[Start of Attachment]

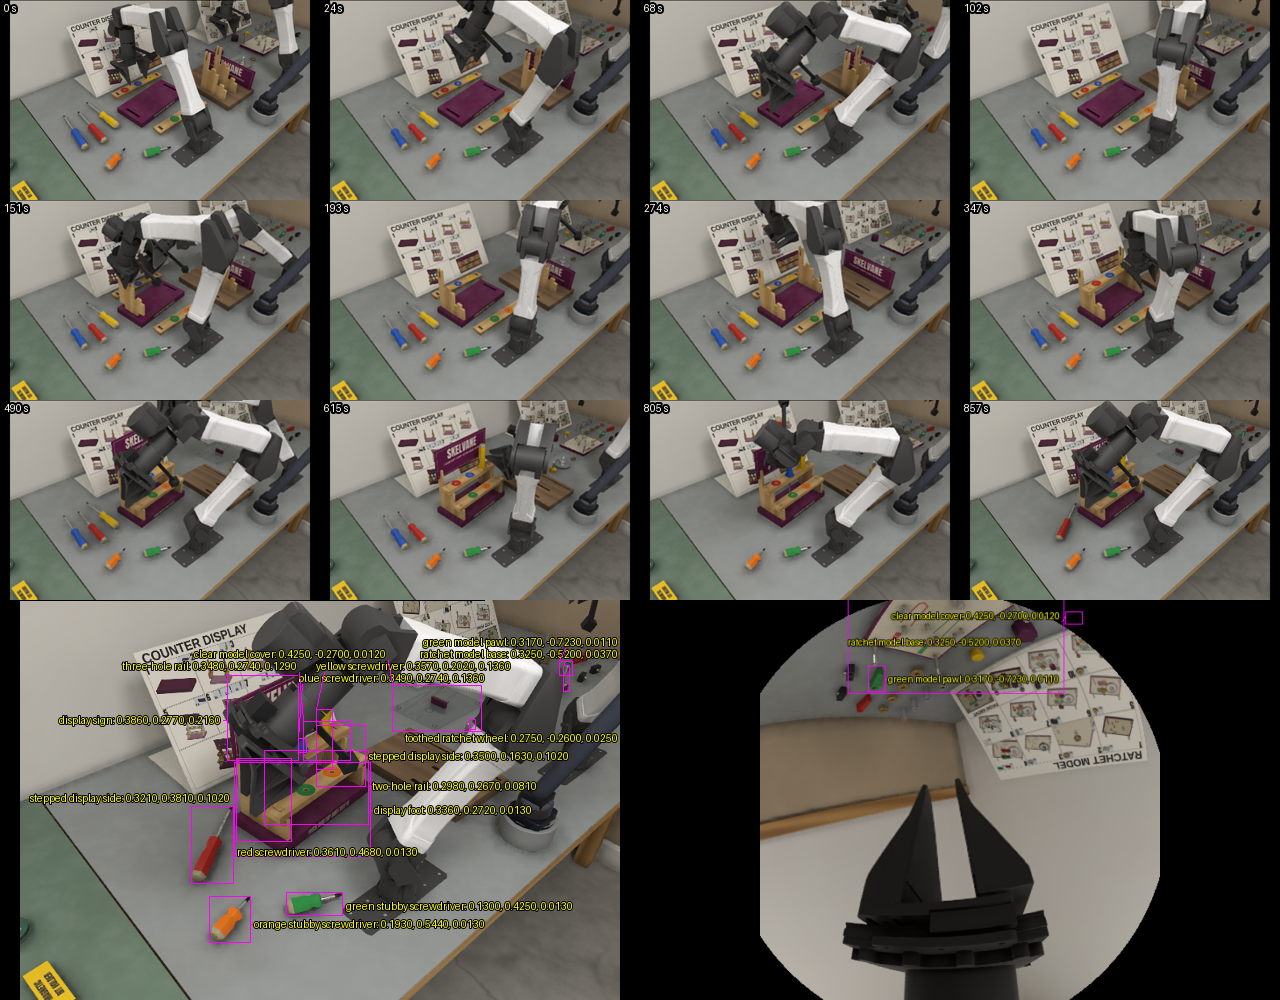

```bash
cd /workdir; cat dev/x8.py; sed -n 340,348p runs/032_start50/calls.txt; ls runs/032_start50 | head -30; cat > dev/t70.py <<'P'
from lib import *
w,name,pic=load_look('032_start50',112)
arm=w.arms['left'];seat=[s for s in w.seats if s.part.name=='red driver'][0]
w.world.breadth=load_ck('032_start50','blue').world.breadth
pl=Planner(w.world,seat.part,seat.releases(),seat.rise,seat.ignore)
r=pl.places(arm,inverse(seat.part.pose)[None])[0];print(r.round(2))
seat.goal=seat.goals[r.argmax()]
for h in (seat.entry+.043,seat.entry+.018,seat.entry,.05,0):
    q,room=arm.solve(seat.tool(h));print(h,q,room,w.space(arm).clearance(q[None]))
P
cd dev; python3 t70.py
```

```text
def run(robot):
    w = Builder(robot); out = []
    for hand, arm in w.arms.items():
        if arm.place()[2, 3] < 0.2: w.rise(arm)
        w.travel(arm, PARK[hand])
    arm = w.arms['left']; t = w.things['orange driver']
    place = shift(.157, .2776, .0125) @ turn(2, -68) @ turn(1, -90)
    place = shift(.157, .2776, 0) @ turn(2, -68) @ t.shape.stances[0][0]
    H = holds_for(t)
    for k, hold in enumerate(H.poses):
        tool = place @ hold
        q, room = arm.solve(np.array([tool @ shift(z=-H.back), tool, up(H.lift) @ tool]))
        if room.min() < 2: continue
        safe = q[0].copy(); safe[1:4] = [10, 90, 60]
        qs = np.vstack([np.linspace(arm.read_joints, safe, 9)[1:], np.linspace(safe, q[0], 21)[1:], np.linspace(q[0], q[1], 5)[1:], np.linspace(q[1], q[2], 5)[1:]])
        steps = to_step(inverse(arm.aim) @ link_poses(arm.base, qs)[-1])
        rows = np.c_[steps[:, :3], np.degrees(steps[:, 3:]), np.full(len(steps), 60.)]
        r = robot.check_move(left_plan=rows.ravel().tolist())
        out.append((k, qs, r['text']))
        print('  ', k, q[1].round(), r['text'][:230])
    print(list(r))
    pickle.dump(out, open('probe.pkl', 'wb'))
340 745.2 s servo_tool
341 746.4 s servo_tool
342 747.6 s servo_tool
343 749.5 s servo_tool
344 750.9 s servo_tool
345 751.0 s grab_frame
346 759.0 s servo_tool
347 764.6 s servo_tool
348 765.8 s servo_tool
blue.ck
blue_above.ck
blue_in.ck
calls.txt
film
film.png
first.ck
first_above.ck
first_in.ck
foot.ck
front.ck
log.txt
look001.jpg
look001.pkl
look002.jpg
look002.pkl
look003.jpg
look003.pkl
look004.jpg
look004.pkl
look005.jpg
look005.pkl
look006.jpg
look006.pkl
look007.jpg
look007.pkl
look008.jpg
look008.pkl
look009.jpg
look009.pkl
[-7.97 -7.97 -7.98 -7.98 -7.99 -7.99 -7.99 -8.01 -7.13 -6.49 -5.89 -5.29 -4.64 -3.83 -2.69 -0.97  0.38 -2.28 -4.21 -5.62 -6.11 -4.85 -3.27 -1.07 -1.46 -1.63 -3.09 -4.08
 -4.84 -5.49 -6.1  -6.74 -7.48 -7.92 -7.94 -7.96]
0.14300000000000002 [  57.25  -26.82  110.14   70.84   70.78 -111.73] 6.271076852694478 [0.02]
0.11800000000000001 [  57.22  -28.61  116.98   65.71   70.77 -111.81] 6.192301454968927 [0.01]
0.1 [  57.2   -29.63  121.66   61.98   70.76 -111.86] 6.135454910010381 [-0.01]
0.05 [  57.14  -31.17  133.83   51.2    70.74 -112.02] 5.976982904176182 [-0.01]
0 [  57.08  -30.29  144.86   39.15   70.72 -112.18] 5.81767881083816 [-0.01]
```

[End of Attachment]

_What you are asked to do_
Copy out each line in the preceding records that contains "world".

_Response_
w.world.breadth=load_ck('032_start50','blue').world.breadth
pl=Planner(w.world,seat.part,seat.releases(),seat.rise,seat.ignore)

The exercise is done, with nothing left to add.